Для Сани, как и для большинства людей нашей многострадальной страны, был самый счастливый день — всеобщей радости и доброты.

Вечером Саня робко спросил Лену:

— Мама, я буду музыке учиться?

Разместить в их комнате пианино было невозможно, да и денег на него не было, но Лена уверенно сказала:

— Конечно, сынок. Вернётся папа, и будешь учиться!

Она обняла, поцеловала сына. Она часто так делала, и Саня радостно сознавал — не одинок он в Мире, но, вернувшись в родной город, всё вспоминал уроки Натальи Петровны, вспоминал её тёплые, мягкие ладони, которые управляли постановкой его рук на клавиатуре, — они лежали поверх его ладоней, передавая мальчишке душевное тепло Натальи.
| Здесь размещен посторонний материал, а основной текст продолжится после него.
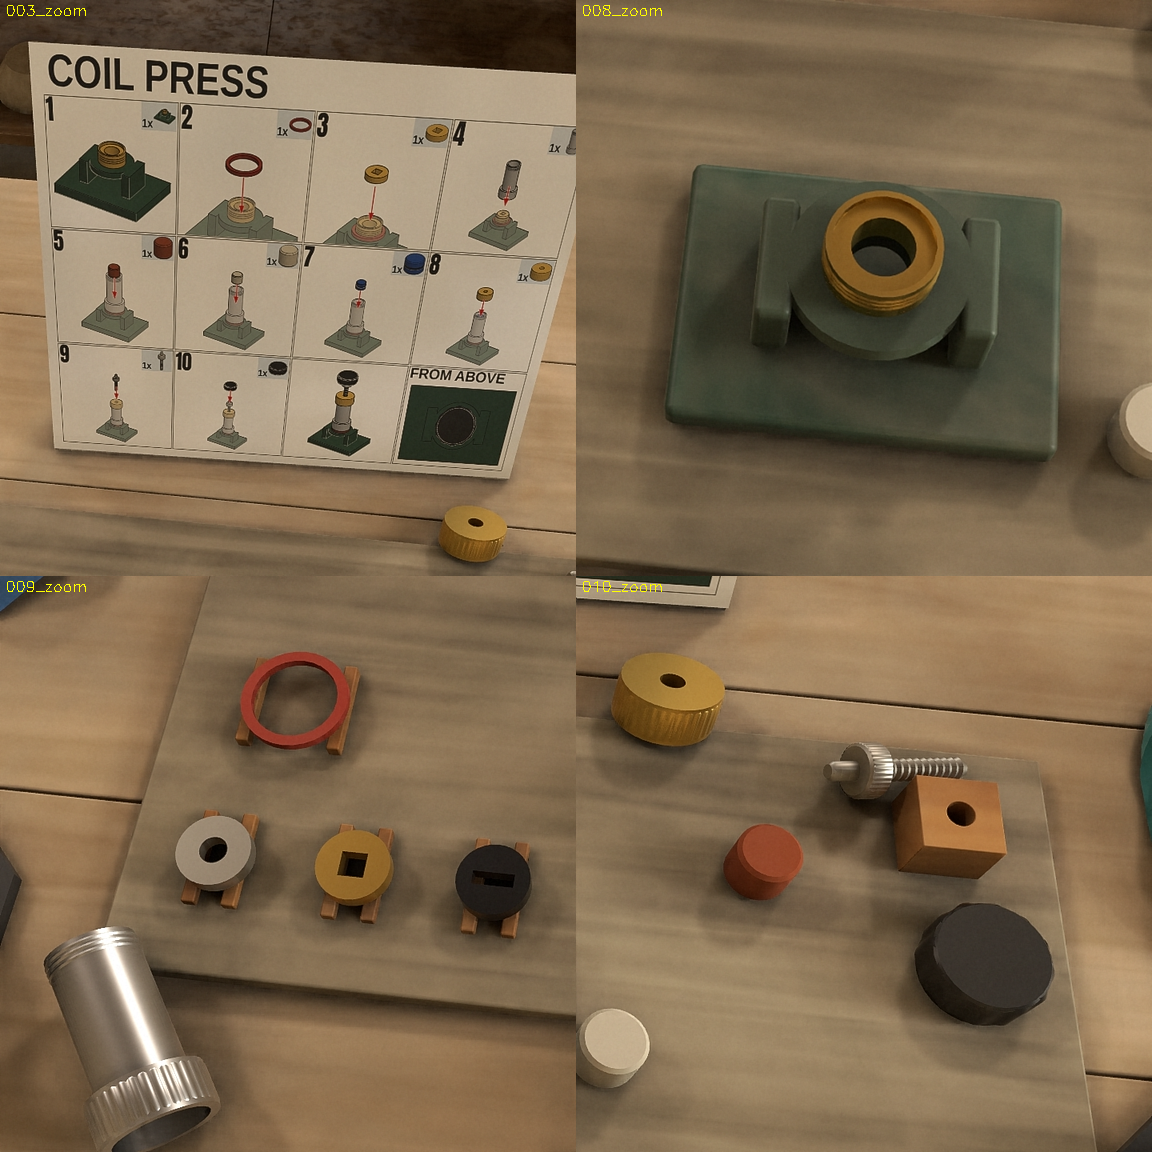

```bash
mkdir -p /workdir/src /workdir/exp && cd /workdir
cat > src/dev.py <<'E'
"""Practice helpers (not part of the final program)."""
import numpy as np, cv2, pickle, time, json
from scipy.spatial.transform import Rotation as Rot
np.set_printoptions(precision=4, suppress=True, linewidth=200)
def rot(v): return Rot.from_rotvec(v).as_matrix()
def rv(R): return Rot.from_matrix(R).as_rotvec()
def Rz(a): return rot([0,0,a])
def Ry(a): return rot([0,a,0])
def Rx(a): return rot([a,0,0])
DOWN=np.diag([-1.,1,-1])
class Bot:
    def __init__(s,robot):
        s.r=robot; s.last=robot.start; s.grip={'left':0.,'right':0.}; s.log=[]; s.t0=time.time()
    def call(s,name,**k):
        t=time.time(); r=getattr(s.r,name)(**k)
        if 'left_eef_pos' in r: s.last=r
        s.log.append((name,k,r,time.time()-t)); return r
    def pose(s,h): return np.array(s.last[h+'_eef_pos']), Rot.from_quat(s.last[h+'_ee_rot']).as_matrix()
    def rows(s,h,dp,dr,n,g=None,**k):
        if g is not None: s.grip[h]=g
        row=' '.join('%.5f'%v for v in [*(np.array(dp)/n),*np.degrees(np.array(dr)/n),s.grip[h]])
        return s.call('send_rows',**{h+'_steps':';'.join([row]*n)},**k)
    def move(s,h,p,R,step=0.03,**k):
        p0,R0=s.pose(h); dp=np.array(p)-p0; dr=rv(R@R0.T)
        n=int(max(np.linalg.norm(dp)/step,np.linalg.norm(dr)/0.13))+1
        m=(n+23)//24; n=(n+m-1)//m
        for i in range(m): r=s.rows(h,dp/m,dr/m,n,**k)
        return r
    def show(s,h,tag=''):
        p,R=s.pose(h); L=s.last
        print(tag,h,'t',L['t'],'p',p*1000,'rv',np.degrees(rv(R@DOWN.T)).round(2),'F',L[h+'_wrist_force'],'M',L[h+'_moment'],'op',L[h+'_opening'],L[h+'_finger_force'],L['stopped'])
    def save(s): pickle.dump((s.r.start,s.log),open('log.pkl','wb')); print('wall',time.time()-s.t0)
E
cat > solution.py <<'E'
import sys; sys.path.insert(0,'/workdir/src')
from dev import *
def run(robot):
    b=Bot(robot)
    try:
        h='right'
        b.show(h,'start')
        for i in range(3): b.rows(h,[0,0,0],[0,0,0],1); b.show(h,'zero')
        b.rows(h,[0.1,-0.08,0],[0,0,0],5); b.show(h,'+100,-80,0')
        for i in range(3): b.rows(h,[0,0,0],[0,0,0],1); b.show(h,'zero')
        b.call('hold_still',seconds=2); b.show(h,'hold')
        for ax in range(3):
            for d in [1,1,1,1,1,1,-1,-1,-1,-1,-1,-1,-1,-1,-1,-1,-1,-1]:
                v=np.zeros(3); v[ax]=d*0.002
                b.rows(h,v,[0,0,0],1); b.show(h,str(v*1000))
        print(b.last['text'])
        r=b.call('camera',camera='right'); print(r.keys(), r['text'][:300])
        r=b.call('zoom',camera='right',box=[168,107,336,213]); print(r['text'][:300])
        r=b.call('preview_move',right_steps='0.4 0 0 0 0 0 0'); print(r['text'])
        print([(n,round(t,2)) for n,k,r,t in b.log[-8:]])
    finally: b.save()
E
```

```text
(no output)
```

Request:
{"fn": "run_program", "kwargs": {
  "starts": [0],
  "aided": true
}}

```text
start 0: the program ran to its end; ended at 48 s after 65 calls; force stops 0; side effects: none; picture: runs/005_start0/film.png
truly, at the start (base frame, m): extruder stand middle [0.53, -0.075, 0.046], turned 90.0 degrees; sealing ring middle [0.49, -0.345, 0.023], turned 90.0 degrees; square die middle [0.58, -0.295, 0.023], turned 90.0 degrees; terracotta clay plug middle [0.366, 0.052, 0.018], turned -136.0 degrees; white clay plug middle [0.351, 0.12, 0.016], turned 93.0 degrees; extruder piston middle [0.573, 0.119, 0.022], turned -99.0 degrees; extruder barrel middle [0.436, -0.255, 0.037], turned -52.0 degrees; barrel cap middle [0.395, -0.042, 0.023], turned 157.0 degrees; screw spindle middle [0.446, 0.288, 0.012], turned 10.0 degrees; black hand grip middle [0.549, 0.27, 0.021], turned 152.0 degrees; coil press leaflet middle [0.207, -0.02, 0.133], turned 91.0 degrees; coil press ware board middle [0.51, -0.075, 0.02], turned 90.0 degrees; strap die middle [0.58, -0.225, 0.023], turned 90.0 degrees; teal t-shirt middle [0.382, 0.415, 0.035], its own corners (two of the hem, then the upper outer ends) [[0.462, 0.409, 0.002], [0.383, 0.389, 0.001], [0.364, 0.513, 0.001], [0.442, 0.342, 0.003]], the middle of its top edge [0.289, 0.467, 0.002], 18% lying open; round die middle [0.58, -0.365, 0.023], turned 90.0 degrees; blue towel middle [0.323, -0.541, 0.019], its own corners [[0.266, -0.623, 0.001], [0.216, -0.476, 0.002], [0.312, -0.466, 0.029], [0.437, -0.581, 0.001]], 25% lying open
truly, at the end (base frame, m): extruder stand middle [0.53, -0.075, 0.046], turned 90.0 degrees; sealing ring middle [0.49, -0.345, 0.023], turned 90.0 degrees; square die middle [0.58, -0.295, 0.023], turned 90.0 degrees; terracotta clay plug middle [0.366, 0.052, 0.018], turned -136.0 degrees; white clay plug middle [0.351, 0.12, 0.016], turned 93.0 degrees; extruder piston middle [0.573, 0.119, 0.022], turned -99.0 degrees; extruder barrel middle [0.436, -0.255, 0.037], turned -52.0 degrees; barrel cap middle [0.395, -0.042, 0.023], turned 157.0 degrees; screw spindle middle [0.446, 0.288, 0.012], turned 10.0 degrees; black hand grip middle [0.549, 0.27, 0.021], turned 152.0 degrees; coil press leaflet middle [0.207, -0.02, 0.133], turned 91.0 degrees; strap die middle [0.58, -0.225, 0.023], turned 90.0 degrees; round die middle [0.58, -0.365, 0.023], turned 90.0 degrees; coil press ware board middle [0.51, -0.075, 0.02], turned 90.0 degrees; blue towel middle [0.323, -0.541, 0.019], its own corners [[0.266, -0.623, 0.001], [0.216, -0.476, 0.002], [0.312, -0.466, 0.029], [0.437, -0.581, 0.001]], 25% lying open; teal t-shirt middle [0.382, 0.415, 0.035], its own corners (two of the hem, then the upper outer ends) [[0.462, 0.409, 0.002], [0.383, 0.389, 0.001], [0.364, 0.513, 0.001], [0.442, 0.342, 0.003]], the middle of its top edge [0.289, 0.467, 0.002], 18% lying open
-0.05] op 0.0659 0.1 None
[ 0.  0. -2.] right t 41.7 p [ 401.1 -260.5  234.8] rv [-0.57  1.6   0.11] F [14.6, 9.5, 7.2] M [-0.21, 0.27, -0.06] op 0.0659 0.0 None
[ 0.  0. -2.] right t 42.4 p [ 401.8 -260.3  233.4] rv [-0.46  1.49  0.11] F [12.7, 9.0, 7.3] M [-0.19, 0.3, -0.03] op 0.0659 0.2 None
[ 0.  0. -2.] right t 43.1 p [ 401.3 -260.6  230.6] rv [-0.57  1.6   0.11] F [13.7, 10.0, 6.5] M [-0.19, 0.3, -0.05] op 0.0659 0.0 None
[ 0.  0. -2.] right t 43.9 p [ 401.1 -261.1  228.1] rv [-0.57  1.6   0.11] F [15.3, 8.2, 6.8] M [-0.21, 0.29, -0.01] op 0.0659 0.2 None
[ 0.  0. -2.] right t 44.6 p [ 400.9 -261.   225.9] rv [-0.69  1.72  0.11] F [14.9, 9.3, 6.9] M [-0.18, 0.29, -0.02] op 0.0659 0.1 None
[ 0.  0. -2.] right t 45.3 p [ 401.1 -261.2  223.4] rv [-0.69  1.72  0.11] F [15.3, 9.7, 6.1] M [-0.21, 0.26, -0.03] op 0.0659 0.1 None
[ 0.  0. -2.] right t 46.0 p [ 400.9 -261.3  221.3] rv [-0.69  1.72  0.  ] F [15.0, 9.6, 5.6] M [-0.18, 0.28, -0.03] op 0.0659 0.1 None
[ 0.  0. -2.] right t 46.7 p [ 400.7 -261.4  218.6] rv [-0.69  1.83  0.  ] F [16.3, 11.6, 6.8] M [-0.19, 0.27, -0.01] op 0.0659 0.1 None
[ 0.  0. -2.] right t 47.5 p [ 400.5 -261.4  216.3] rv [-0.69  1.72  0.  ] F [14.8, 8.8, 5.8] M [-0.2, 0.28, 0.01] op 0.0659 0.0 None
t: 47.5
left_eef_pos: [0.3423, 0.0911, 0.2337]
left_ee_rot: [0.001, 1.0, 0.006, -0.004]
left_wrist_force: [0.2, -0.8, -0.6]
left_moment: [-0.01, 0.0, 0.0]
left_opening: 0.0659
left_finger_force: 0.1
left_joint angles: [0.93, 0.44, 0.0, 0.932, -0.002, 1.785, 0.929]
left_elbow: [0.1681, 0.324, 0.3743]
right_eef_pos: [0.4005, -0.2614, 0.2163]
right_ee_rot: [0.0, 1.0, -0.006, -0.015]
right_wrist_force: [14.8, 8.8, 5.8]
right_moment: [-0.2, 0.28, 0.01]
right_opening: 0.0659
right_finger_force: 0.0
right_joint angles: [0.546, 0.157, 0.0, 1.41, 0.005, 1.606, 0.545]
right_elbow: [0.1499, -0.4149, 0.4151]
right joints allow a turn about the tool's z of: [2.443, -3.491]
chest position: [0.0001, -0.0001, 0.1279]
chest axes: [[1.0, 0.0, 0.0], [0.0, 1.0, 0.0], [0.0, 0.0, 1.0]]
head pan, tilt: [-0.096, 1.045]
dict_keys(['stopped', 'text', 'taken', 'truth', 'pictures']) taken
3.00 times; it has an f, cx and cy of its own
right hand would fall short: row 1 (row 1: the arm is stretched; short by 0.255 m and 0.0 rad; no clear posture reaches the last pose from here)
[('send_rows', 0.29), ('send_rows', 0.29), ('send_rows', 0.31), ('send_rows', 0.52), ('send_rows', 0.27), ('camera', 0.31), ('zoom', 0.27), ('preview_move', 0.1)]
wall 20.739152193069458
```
В один из послепобедных дней вернулся отец. Он пришёл в воскресенье, Лена была дома и по стуку в дверь поняла — Сергей! Коридор был полутёмный. Лена сразу провела мужа в комнату, и Саня увидел отца почти впервые. Сын смутно помнил отца — был ещё слишком мал. А Лена увидела нового Сергея, они не виделись с начала войны. Сергей был исхудавший, со складками на лице, но с тем же сверкающим юным взглядом. Офицерский мундир был не нов, но погоны майора блестели новизной. Один рукав, левый, был пустой, в правой руке Сергей держал аккордеон. В прихожей Лена приняла ношу за чемодан, но был это футляр с аккордеоном, вещмешок повис за плечами.

Лена заплакала от счастья, от сочувствия, от любви. Уткнулась лицом в планки наград на мундире, и они так долго-долго стояли. Лена плакала, Сергей обнимал жену оставшейся невредимой рукой.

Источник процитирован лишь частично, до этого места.